The fourth level of classification is the cataloging unit, the smallest element in the hierarchy of hydrologic units. A cataloging unit is a geographic area representing part of all of a surface drainage basin, a combination of drainage basins, or a distinct hydrologic feature. These units subdivide the subregions and accounting units into smaller areas. There are 2264 Cataloging Units in the Nation. Cataloging Units sometimes are called "watersheds".

 

EPA Tracking

EPA...

USGS Monitoring

USGS Streamcat...

Storm Drains

Storm drains flow directly to our rivers and streams unfiltered. Water is NOT diverted to a treatment facility. Storm drain water flows straight to a river or stream and eventually to the ocean. When it rains, anything dumped on the ground, roads, sidewalks, and driveways is washed into storm drains and water bodies. This includes pet feces, cigarette butts, trash, plastic bags and oil. Over 200 million gallons of used motor oil are improperly disposed of each year in America alone. That amount of oil is equal to about 19 Exxon Valdez oil spills.

The accumulation of pollutants leads to diminished water quality. Cigarette butts are the most littered item in America, and have been found in the stomachs of fish, birds, whales, and other marine creatures that mistake them for food. They contain thousands of chemicals that are carcinogenic to humans and the chemicals leach into water harming aquatic and marine life. Filters contain plastic, which breaks down but never disappears.

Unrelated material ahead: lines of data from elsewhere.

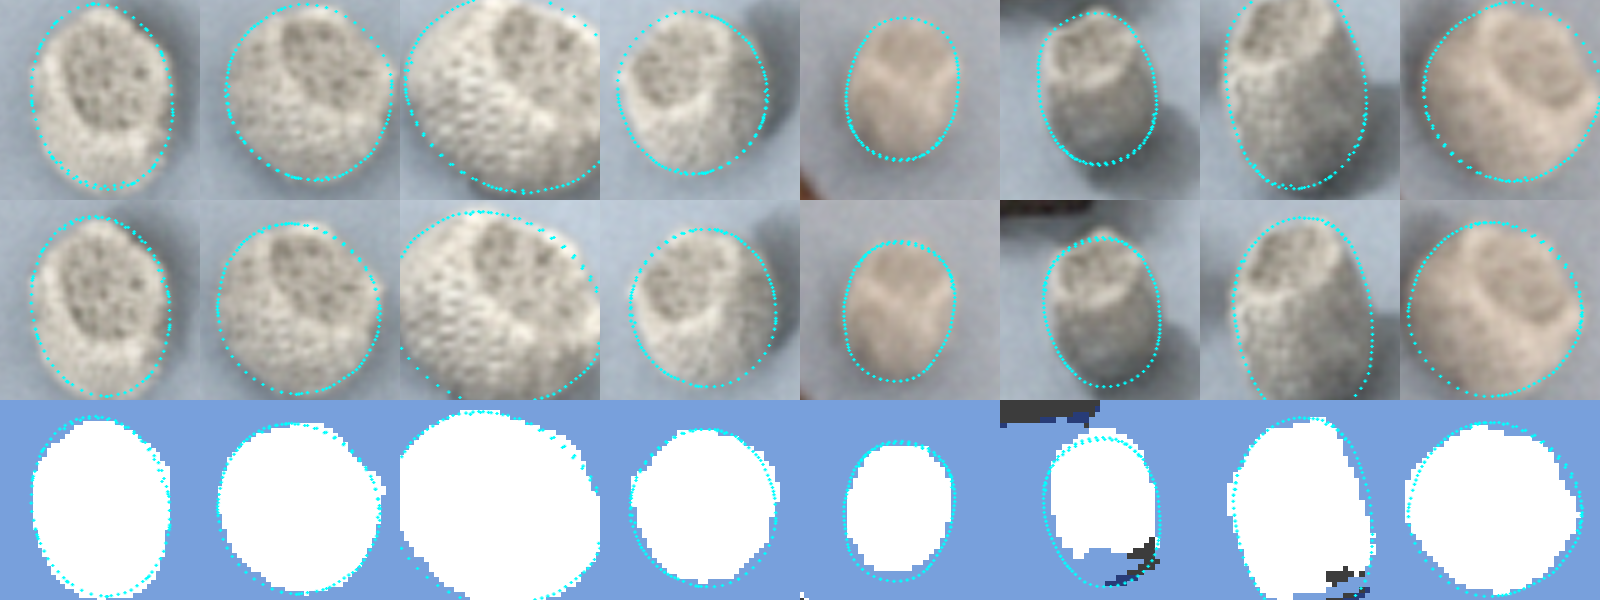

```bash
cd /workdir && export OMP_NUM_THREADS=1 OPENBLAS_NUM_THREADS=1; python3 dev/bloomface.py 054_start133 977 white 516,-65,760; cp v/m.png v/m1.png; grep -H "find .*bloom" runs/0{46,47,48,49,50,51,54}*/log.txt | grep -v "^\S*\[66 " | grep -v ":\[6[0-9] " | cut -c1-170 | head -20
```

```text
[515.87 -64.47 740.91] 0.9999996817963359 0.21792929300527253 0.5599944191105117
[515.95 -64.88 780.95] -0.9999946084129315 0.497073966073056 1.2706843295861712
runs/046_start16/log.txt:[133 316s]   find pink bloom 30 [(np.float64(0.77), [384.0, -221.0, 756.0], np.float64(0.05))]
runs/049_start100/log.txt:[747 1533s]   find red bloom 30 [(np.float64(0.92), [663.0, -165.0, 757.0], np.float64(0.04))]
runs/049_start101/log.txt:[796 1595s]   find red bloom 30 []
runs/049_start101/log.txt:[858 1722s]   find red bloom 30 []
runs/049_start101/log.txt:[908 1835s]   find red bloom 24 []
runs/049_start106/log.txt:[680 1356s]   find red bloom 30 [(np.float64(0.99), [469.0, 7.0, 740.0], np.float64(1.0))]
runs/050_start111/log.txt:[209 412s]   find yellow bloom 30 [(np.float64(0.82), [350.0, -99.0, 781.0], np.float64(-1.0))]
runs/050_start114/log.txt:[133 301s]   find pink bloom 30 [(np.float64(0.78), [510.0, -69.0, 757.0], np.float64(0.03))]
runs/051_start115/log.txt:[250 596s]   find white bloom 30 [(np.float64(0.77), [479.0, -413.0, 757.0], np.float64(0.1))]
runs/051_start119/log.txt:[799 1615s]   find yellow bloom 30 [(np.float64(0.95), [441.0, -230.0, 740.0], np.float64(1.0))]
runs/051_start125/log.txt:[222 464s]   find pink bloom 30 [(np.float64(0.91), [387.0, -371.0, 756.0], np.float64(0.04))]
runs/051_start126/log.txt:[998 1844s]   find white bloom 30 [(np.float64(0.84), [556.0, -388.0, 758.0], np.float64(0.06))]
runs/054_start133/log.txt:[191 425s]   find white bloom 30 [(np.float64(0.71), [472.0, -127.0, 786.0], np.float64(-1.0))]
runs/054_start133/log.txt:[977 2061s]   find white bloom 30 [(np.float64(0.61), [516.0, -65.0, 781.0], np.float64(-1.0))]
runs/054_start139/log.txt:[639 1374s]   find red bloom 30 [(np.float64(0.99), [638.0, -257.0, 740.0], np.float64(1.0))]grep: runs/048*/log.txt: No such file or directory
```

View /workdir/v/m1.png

Dog waste is considered to be toxic by the EPA. The droppings Fido leaves behind contain disease-causing bacteria that can make people and wildlife sick. Dog waste can carry E.coli, fecal coliform, salmonellosis and other diseases. When it rains, dog waste is carried into storm drains and impacts creek and human health.

Washing your car can also have negative effects on our watersheds. If you wash your car in your driveway or a parking lot, the soapy water that washes off your car travels down the driveway and street and into the storm drain.

Dirty car wash water contains toxic pollutants from the car and the soap. Contrary to popular belief, this dirty wash water does not get cleaned at a wastewater treatment plant before it enters into the nearest stream, lake or sound. These contaminants can harm fish and wildlife, pollute streams, lakes and rivers, and even seep into our groundwater, an important source of drinking water.

Dead Zones

A dead zone is an area where nutrient levels are so high that the oxygen has been largely or entirely depleted. Marine life living in this zone either flee if mobile or die. One of the largest dead zones on the planet is the Gulf of Mexico where the mouth of the Mississippi—one of Colorado’s drainage point—ends.

The Gulf of Mexico supplies:

  • 72% of US shrimp
  • 66% of harvested oysters
  • 16% of commercial fishing

The impacts of dead zones can be devastating, both economically and environmentally. In Louisiana for example, the dead zone amounts to about 235,000 tons (470 million pounds) of seafood lost every year. Each year the size of dead zones shifts and grows. In 2015 it was nearly 6,500 square miles, roughly the size of Connecticut and Rhode Island combined. The dead zone ranges anywhere from 4,500-8,500 square miles of ocean.

Hypoxic zones can occur naturally, but they are greatly enhanced by human activity. Excess nutrients are the primary cause of dead zones. Nutrients lead to an overgrowth of algae, which eventually decomposes in rivers or the ocean, and oxygen is required to decompose the excess algae, depleting the surrounding water of the oxygen needed to support life. Marine life then either flee if able or are left to suffocate.

There over 550 dead zones worldwide, and the second largest resides in the northern Gulf of Mexico. In the United States, dead zones are also prominent on along the East Coast and in the Great Lakes.